| 18 May 2026
Wet and dry atmospheric deposition of microplastics at urban, suburban, rural and mountainous sites in Switzerland
Abstract. Microplastics (MPs) are environmental contaminants of global concern. Although the relevance of the atmosphere in the transport and distribution of MPs worldwide has been acknowledged, country-scale quantitative data on wet and dry MP deposition rates remain limited. We therefore quantified MPs in wet and dry atmospheric deposition samples collected on a four-weekly basis over a one-year period between May 2024 and May 2025 at one urban (Zurich), one suburban (Duebendorf), two rural (Magadino and Payerne) and one mountainous site (Chaumont) in Switzerland. We used focal plane array µ-Fourier transform infrared spectroscopy to identify MPs in the 20–215 μm size range and included a rigorous assessment of the measurement uncertainties. Particle sizes were converted into masses to obtain mass deposition rates. The number- and mass-based MP deposition rates were highest at the urban site, with respective means of 881 MPs m−2 d−1 [95% confidence interval (CI): 562–1199] and 53 μg m−2 d−1 [CI: 17–107]. The deposition rates were lower and similar among the remaining sites, ranging from 249 to 331 MPs m−2 d−1 [CI: 140–478] and from 13 to 21 μg m−2 d−1 [CI: 4–46]. Based on the determined deposition rates and land-use statistics, an annual MP deposition of 219 tonnes or 3.8·1014 particles was estimated for regions < 2000 m above sea level across Switzerland. Annual atmospheric inputs of MPs to Swiss agricultural land and surface waters were estimated at 78 and 10 tonnes, respectively.

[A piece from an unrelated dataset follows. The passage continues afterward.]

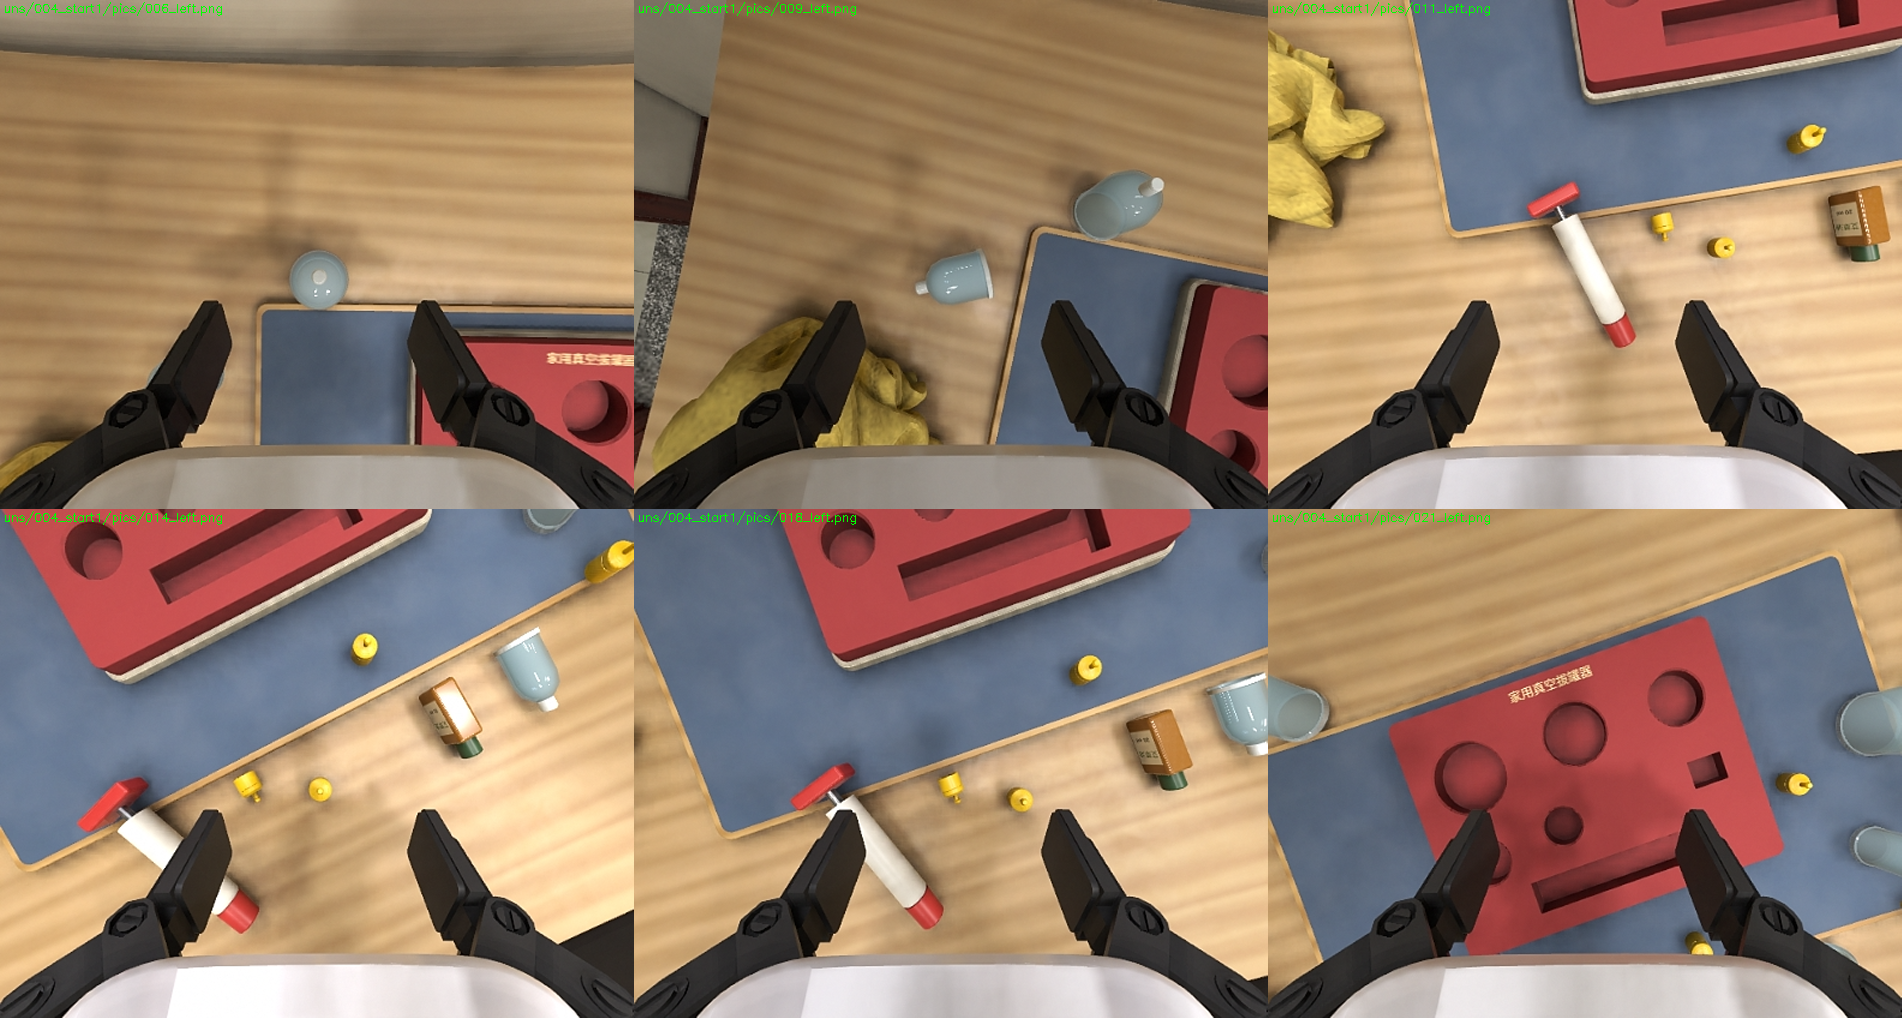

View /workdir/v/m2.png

The revised paper addressed my comments and paper can be published after addressing my further comment outlined below:
While the paper explicitly states that tire-wear particles were excluded and that “MPs” means microplastics excluding tire-wear particles, a concern still need to be raided. Tire-wear particles are widely considered one of the dominant sources of environmental microplastic pollution. Therefore, excluding them can substantially bias mass-based MP deposition flux downward. The bias may be less predictable for particle number, because tire-wear particles have complex size distributions and many may be below the paper’s 20 µm detection limit. The exclusion of tire-wear particles, the 20–215 µm analytical window, and the conversion of 2D particle images to mass mean that the reported mass fluxes should not be interpreted as total atmospheric plastic-particle deposition. The underestimation is likely most serious for urban environments and for mass-based fluxes. The authors should state more prominently in Abstract and Conclusion that their 219 tonnes yr⁻¹ estimate excludes tire-wear particles, particles <20 µm, particles >215 µm, and high-altitude areas >2000 m.